Mit freundlichen Grüßen
Michael Clobes
Lieber Michael, nur zur Klärung: auf meinem Blog schreibe ich meine Meinung zu bestimmten gesellschaftlichen, kirchlichen, politischen Vorgängen. Damit kann sich jede/r auseinandersetzen, wenn er/sie will. Ich nehme für mich weder andere noch die „Wahrheit“ in Anspruch. Ich bekleide auch in der SPD kein Amt. Insofern ist das, was ich in meinen Blog stelle, ein Beitrag unter hoffentlich vielen in einem politischen Diskurs. – Im Übrigen stimme ich Dir völlig zu, dass die SPD in all ihren Gliederungen eine offene Diskussion benötigt. Wenn aber der Vorsitzende des SPD Ortsvereins Leipzig-Mitte vor der Diskussion im Ortsverein in einem LVZ-Interview seine Sicht der Dinge verkündet, dann ist das nicht gerade ein Vorbild für den politischen Diskurs. Es wäre angemessener gewesen, er hätte für die Diskussion im OV ein Positionspapier vorbereitet und dieses den Mitgliedern zugesandt. So etwas festzustellen, erlaube ich mir auch in Zukunft – unabhängig davon, ob das nun die Zustimmung aller findet oder nicht. Also: mir zu unterstellen, ich wolle „Andersdenkende zum Schweigen“ bringen ist allein schon deswegen etwas putzig, weil ich über keinerlei Mittel verfüge, so etwas auch nur zu versuchen. Das kannst Du auch daran erkennen, dass ich alle Kommentare – vorausgesetzt sie sind nicht anonym – freischalte, natürlich auch die, die meiner Sicht der Dinge widersprechen. Beste Grüße Christian
Lieber Christian,
mir ist es sebstverständlich nicht daran gelegen, Deine Kritik an den Aussagen von André Soudah zu unterbinden. Aber der Ton macht die Musik und Dein Brief an die Mitglieder, der ja wahrscheinlich nicht nur hier im Blog erscheint, ist voller Beleidigungen und Polemik, so dass sicher so mancher, der sich in die Diskussion einbringen könnte, davor zurückschreckt, wenn er damit rechnen muss, in dieser Form persönlich angegriffen zu werden. Deshalb mahne ich eine Versachlichung der Debatte an. Du, ich und sicher auch André haben schon manche Schläge ausgeteilt, aber auch eingesteckt und können das ab, aber viele werden sich bestimmt in einen Ring, wo so ausgeteilt wird, erst gar nicht reintrauen. Da solltest Du auch mal dran denken.
Viele Grüße
Michael
Hoppala, seit wann ist denn der „Genosse“ Clobes so „dünnhäutig“ geworden. Da habe ich andere Erfahrungen sammeln dürfen. Die Haltung von Christian Wolff ist nicht zu kritisieren, sondern mehr als angebracht. Und auch dem Vorgang angemessen.1
Leider sind wir in Karlsruhe bisher ahnungslos. Die Situation in Sachsen kann hier keiner wirklich einschätzen. Darum: danke für die Info. Wir sind am Anfang eines schwierigen Weges. Hoffen wir, dass die Demokratie wieder vor Ort mit Leben gefüllt wird.
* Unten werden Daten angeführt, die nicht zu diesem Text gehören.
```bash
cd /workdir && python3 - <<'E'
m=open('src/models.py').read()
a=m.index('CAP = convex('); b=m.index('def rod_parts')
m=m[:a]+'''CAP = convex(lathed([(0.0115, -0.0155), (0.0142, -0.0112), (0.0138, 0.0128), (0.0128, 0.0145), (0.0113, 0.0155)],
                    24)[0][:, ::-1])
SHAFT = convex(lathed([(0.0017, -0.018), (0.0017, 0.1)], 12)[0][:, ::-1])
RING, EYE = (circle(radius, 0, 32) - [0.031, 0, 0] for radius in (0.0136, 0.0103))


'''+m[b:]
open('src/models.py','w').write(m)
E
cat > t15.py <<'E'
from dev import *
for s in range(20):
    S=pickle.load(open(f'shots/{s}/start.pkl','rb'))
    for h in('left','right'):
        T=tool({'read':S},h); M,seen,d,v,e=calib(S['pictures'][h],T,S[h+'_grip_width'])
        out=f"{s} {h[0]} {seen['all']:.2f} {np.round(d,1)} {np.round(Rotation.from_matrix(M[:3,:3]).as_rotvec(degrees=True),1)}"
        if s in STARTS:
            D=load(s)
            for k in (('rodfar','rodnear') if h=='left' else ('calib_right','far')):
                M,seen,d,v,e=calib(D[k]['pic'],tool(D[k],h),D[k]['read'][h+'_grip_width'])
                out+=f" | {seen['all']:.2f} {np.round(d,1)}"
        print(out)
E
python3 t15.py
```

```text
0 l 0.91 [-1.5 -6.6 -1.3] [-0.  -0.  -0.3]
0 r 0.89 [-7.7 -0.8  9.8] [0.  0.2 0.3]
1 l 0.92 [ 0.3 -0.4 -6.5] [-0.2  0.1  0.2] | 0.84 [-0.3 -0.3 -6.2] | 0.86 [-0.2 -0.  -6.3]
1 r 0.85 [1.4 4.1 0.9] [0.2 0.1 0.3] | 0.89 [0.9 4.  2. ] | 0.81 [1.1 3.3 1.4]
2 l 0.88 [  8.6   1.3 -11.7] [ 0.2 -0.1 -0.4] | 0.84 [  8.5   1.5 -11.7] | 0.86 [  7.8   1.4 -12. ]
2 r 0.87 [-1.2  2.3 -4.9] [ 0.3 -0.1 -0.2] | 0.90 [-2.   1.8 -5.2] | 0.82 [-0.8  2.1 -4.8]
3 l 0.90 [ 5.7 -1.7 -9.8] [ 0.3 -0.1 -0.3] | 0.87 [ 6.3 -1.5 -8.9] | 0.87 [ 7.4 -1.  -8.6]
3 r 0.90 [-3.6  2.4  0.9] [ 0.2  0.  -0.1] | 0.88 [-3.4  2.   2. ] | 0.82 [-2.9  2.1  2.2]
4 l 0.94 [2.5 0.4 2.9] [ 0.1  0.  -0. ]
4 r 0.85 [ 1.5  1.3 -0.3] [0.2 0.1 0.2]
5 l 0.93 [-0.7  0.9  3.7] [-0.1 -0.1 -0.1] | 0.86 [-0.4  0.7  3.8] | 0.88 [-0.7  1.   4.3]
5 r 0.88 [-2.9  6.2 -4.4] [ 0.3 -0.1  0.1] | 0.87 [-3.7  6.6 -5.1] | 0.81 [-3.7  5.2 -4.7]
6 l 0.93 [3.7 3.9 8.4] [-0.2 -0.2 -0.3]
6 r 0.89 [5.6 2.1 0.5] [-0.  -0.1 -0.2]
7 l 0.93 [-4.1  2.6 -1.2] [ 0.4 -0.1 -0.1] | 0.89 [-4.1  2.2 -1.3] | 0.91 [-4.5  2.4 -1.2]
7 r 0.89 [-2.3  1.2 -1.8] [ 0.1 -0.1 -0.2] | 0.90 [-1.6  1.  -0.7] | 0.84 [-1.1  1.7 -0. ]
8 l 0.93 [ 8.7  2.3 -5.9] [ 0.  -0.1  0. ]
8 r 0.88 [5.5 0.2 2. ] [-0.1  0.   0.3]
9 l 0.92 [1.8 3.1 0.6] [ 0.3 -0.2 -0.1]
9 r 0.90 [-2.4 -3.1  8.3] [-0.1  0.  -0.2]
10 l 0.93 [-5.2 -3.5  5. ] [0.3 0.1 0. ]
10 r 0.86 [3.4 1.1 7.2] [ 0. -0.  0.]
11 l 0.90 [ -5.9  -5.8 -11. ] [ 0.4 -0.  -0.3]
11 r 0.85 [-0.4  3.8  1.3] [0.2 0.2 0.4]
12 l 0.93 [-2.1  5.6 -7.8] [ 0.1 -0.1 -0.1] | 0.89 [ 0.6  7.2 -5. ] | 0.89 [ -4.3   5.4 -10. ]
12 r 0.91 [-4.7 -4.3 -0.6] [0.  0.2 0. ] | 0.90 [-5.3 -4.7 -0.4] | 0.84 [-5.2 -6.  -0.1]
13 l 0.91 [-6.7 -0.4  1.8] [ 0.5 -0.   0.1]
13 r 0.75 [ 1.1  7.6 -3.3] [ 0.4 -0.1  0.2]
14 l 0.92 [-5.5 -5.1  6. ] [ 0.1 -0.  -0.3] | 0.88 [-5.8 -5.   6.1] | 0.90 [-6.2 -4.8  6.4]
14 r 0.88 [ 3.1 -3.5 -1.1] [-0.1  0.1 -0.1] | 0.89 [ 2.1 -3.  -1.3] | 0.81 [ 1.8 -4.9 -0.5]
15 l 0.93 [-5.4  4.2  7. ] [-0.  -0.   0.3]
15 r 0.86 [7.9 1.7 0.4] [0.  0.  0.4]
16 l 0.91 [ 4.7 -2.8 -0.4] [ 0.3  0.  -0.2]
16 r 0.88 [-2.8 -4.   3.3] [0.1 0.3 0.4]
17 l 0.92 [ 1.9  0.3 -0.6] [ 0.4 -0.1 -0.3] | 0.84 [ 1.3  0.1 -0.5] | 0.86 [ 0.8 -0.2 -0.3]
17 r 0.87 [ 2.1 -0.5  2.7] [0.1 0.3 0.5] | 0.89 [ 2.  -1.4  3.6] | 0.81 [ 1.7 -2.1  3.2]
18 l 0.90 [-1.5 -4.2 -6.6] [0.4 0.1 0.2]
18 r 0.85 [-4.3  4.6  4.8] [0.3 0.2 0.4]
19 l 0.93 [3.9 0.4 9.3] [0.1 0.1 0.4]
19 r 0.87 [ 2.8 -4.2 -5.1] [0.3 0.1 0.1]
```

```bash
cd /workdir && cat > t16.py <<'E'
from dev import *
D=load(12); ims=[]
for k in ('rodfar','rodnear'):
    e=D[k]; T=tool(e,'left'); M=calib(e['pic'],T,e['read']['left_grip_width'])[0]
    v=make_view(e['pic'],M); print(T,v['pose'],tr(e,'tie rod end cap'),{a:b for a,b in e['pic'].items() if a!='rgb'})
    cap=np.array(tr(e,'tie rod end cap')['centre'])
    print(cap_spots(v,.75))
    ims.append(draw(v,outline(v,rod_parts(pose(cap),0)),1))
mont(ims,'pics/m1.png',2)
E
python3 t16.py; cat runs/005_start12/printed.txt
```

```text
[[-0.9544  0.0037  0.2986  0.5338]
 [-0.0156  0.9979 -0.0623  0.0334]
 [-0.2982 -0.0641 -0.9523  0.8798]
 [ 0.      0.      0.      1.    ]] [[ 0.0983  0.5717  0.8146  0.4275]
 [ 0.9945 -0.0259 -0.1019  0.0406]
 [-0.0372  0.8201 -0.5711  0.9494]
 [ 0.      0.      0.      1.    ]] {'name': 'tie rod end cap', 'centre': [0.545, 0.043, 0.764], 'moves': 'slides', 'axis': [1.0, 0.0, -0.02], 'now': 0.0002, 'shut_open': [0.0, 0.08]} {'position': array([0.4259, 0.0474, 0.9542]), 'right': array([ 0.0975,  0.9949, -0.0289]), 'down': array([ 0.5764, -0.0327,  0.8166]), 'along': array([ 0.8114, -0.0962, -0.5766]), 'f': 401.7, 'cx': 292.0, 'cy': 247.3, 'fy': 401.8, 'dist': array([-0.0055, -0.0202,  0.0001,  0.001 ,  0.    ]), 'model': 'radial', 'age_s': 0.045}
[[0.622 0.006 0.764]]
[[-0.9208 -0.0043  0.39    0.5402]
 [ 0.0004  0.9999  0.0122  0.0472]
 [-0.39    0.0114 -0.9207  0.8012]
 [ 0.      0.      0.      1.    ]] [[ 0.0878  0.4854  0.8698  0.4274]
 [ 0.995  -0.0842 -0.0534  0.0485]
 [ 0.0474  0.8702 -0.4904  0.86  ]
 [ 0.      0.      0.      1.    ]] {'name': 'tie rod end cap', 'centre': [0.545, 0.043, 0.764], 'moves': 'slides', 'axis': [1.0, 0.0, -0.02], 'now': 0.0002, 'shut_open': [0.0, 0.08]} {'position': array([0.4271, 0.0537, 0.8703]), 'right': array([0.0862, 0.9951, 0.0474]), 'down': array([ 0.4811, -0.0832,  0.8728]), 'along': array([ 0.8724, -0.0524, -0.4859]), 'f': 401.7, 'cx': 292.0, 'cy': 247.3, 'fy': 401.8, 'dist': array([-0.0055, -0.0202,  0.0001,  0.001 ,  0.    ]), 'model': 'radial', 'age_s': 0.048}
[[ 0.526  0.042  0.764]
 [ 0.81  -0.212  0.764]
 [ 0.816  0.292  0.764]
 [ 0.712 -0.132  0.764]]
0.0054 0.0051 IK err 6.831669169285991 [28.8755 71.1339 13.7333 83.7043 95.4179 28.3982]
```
Als Rentner der badischen Kirche muss ich leider feststellen: Demokratie wird in der Karlsruhe Kirche nur bei Bedarf praktiziert.
Sehr geehrter Herr Ubbelohde, wenn Sie genügend „schmerzfrei“ sind, empfehle ich Ihnen das Onlineforum der LVZ (Leipziger Volkszeitung), da können Sie sich ein Bild machen.
Ich als geborener Leipziger (Jahrgng 1940) mit schwäbischer „Sozialisierung“ kam nach meiner Rück- aber nicht Heimkehr, 2001 nach Leipzig aus dem Staunen nicht mehr heraus, was 43 Jahre DDR-Herrschaft in vielen Köpfen bewirkt hat. PEGIDA und Ihr Leipziger Ableger LEGIDA ist für mich nur als Realsatire zu ertragen. Da erhebt eine Horde von Religionsfernen den „Anspruch“ als europäische Patrioten des christliche Abendland zu retten.
Das erinnert mich an den teilweise gelungenen, peinlichen Versuch die von den anderen Ortsvereinen erstellten Kandidatenlisten für ihren Wahlkreis, die im SV und OV Mitte auf Mißfallen stießen, nachträglich per Delegiertenversammlug zu korrigieren. Zum Glück haben „unsere“ Wähler im Norden, dieses Manöver durchschaut und A.S. „abgestraft“. Soviel zu „innerparteilichen“ Demokratie“ in Leipzig. Und solche „Geister“ behelligen die Öffentlichkeit mit ihren Ergüssen. Hilfe!